Auch Ulrich Thöne, Chef der Gewerkschaft Erziehung und Wissenschaft, klagt, das Bildungssystem sei "in allen Bereichen unterfinanziert". Er fordert mehr Geld für neue Pädagogen und den Ausbau der Ganztagsschulen "in einem integrativen Schulsystem". Eine Schule für alle Kinder sei der richtige Weg.

Der Vorsitzende des Landesschülerausschusses Berlin, Max Wolter, mahnt, Deutschland brauche eine "durchgehend verbesserte Bildungspolitik - unabhängig von den Pisa-Ergebnissen". Anstatt sich konsequent für Verbesserungen einzusetzen, werde die Politik immer nur hektisch, wenn es neue Ergebnisse des Bildungsvergleichs gebe. "Wir wissen selbst, woran das Bildungssystem krankt", sagte Wolter. Probleme seien unter anderem übergroße Klassen, zu wenig Geld und eine mangelnde Lehrerausbildung.

Kultusministerin: "Schulpolitik wird nicht verändert"

Niedersachsens Kultusministerin Elisabeth Heister-Neumann (CDU) hat angekündigt, ihren schulpolitischen Kurs angesichts neuer Pisa-Ergebnisse nicht zu verändern.

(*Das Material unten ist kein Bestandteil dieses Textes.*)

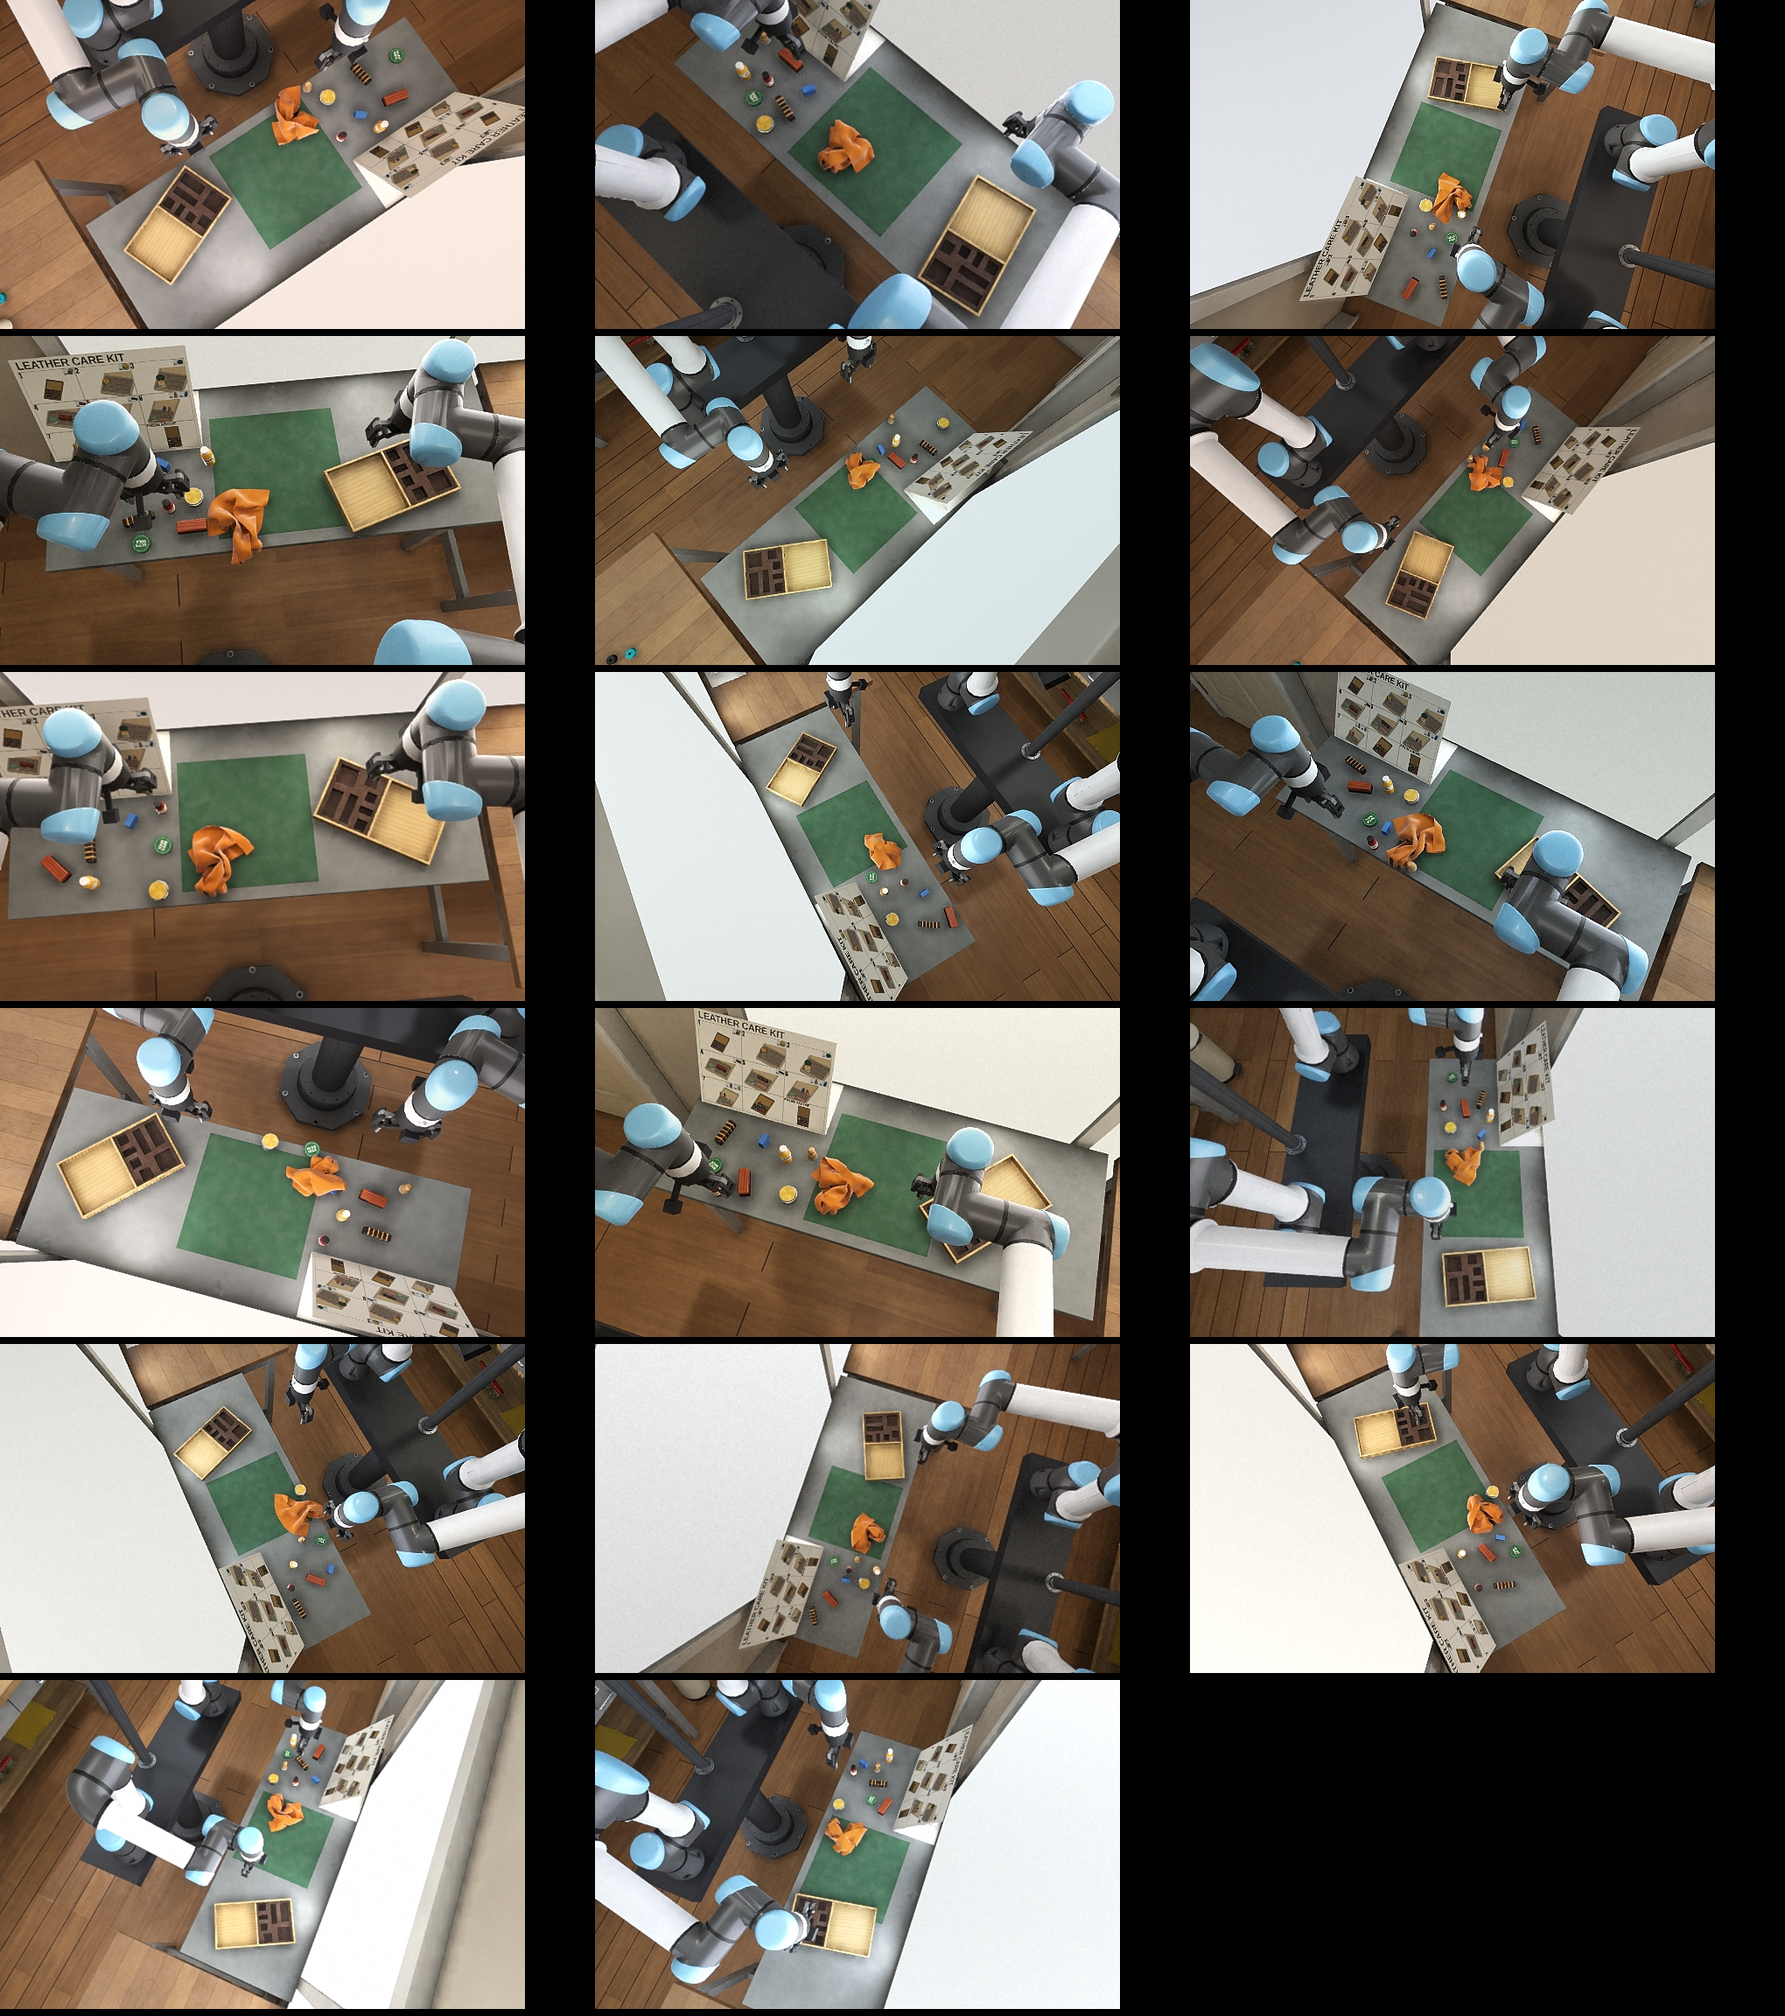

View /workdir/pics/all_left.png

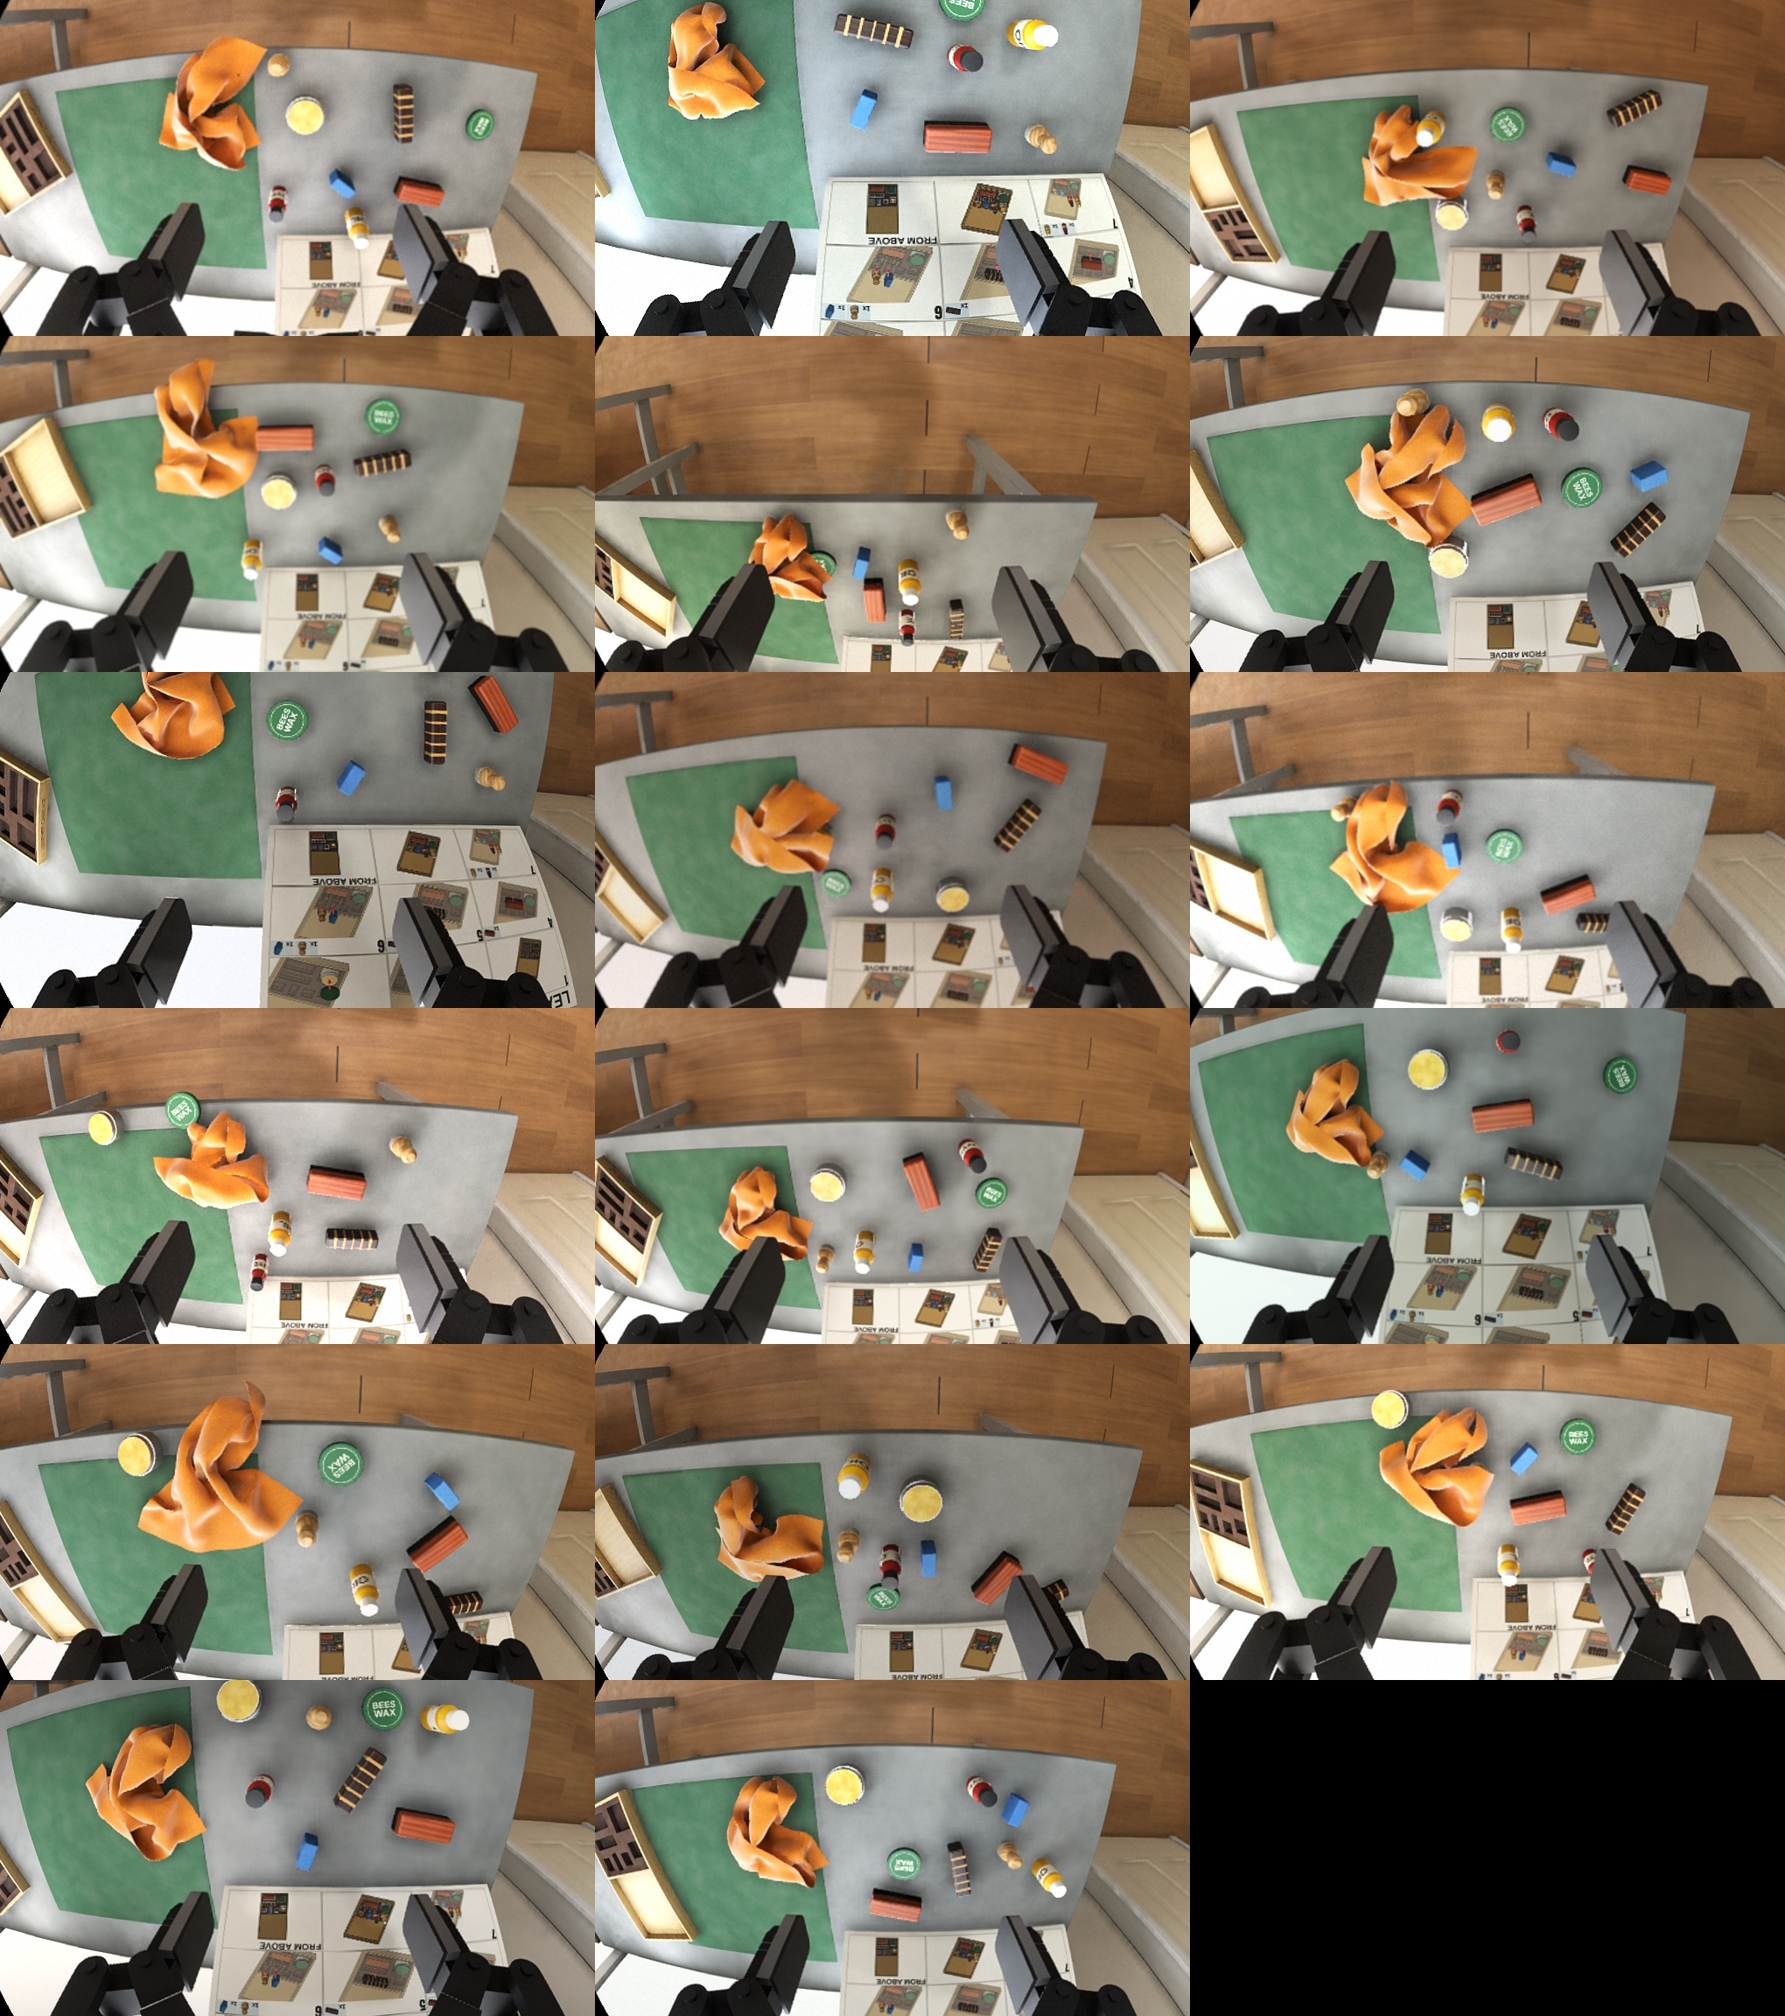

Niedersachsen liegt den Vorabberichten zufolge im Mittelfeld des Länder-Rankings, aber weit hinter Bayern und Baden-Württemberg. Heister-Neumann sagte, die in den Schulen bereits umgesetzten Reformen bräuchten Zeit, bis wie wirkten. "Im Übrigen ist Schule mehr als Pisa", betonte sie.